Quando fala sobre o período em que viveu nas ruas, Paula abaixa a cabeça e sua voz parece diminuir. É preciso fazer um pequeno esforço para ouvi-la. Afinal, as recordações ruins ainda estão bem vivas em sua memória. Hoje com 15 anos, há dois sendo acolhida pelo Creas Pop Criança e Adolescente, ela parece já conseguir visualizar os motivos que a levaram a trocar a convivência em família pela vida nas ruas. “Foi quando eu perdi meu pai. Aí me revoltei e fui para a rua”, diz a garota, antes de admitir que seu relacionamento com a mãe nunca foi fácil: “Não me dou muito bem com ela”.
Paula vivia com outros adolescentes num imóvel abandonado, localizado na esquina entre a Avenida Régis Pacheco e a rodovia BR-116. Não era raro que ela e o grupo passassem o dia inteiro inalando o conteúdo de uma pequena lata com “tíner”, um popular solvente para tintas e vernizes, cuja inalação é capaz de causar efeitos alucinógenos. Além disso, recorria frequentemente ao uso da maconha. Teve de suportar a morte de dois companheiros de rua, ambos assassinados.
A rotina foi essa, até o dia em que ela e seu grupo foram abordados por uma equipe do Creas Pop. “Eles conversavam com a gente, davam conselho para a gente sair da rua. Aí, eu ouvi o conselho deles e saí. Vim para cá. Estou me sentindo bem aqui”, afirma. No serviço, Paula tem acesso a refeições regulares, higiene e estudos, além de atividades culturais e esportivas. Ganhou o direito de dormir numa cama, após longas noites passadas em calçadas. E, assim como os outros adolescentes acolhidos pelo serviço, mantém-se em permanente contato com psicólogos, até o momento em que for atingido o objetivo essencial do programa: a reinserção familiar.

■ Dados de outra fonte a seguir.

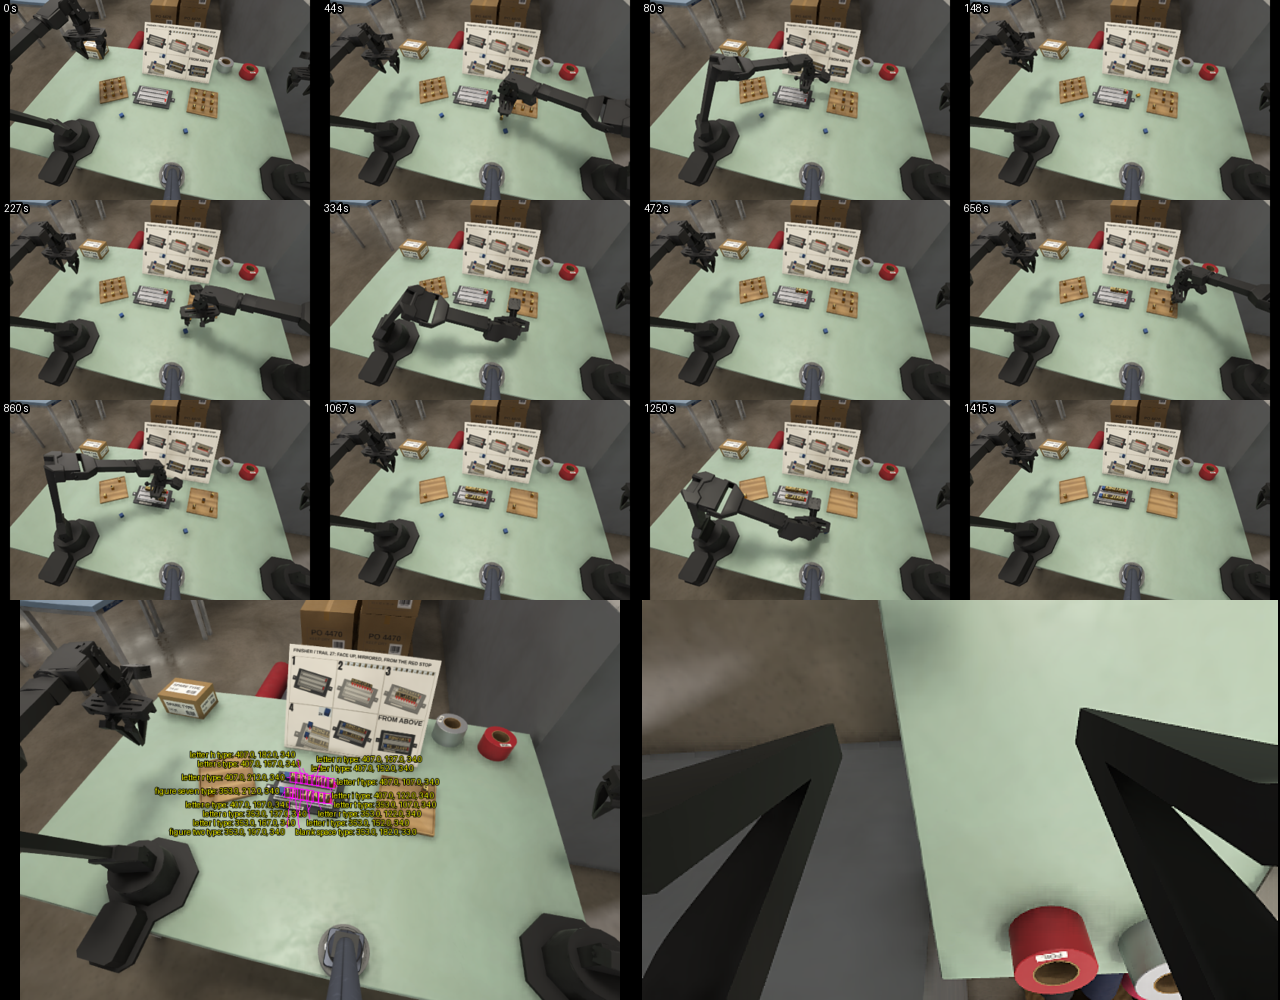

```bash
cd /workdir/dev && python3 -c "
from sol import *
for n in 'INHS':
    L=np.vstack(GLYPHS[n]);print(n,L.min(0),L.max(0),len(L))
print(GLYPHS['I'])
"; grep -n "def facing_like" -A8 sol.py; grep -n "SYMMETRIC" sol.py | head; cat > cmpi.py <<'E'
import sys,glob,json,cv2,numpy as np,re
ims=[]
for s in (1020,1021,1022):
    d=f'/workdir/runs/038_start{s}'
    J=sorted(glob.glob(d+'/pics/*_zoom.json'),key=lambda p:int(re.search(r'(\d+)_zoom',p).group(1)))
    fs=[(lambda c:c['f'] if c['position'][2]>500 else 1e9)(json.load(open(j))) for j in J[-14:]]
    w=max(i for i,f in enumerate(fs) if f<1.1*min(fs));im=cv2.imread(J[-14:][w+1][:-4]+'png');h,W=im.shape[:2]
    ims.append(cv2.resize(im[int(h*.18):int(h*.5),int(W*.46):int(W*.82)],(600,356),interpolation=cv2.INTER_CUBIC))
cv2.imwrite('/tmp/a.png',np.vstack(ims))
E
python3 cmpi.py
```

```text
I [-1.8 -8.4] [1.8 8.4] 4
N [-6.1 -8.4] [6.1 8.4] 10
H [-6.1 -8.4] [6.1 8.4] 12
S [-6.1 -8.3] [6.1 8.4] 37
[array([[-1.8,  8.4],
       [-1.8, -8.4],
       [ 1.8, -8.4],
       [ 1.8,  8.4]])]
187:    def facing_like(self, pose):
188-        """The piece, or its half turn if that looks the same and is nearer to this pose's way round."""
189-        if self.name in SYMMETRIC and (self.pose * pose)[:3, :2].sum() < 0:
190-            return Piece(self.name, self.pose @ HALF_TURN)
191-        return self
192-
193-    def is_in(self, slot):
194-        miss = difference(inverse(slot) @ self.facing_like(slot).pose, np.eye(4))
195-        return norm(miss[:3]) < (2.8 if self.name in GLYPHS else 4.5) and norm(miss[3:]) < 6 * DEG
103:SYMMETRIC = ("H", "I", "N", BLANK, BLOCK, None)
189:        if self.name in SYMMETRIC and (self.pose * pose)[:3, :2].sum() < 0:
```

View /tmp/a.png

“Agradeço muito ao Creas Pop, pelo que está fazendo por mim”, diz Paula. Segundo ela, metade do grupo com quem convivia, em situação de rua, também aderiu ao serviço. Outros continuam, ainda, na mesma situação. “Peço a Deus que abençoe para que eles saiam de lá, também”, deseja a garota.
“Tenho fé e esperança de que meu sobrinho, um dia, será alguém”
Fabiana Silva foi uma das participantes da reunião do sábado, 30, no Creas Pop – Criança e Adolescente. Ela é tia do jovem Mauro, de 17 anos, usuário do serviço. Após o fim da conversa com os psicólogos, Fabiana deteve-se por um momento e olhou para alguns adolescentes que jogavam bola num campinho. “Se não fosse o Creas Pop, aqueles jovens estariam todos na rua, usando drogas”, refletiu. “Mas agora, eles estão todos ali, envolvendo a mente. O Creas Pop nunca desiste desses adolescentes”.
Não desiste, por exemplo, de seu sobrinho, Mauro, que foi para as ruas após problemas familiares. O garoto não conheceu a mãe, e o pai sofreu um acidente vascular cerebral quando ele tinha 11 anos. “Isso gerou nele um tipo de depressão. Faltou uma vida familiar para ele. Um apoio de mãe”, observou Fabiana. O garoto, então, seguiu o caminho do irmão mais velho e foi viver nas ruas. Envolveu-se com o tráfico de drogas e chegou a ser baleado num tiroteio.
Até que, assim como Paula, travou contato com a equipe de abordagem do Creas Pop – Criança e Adolescente, e concordou em conhecer o programa. “É um trabalho maravilhoso”, disse a tia Fabiana. “Eles sempre estão se preocupando com os nossos filhos e buscando esse afeto familiar”.
Apesar das preocupações constantes, Fabiana garantiu sentir mais alívio quando é informada de que Mauro está no Creas Pop, e não na rua. “É uma confiança de que vou reencontrá-lo aqui. Quando ele está na rua, não tenho essa esperança”.
A experiência com o serviço fez com que Fabiana extraísse ensinamentos que podem ser estendidos também a quem não tem familiares em situação de rua. “A gente nunca pode desistir”, disse. “Ele é meu sobrinho, mas eu o tenho como um filho. Nunca vou desistir dele. A sociedade pode até desistir, julgar, condenar. Mas tenho fé e esperança de que, um dia, meu sobrinho pode ser alguém”.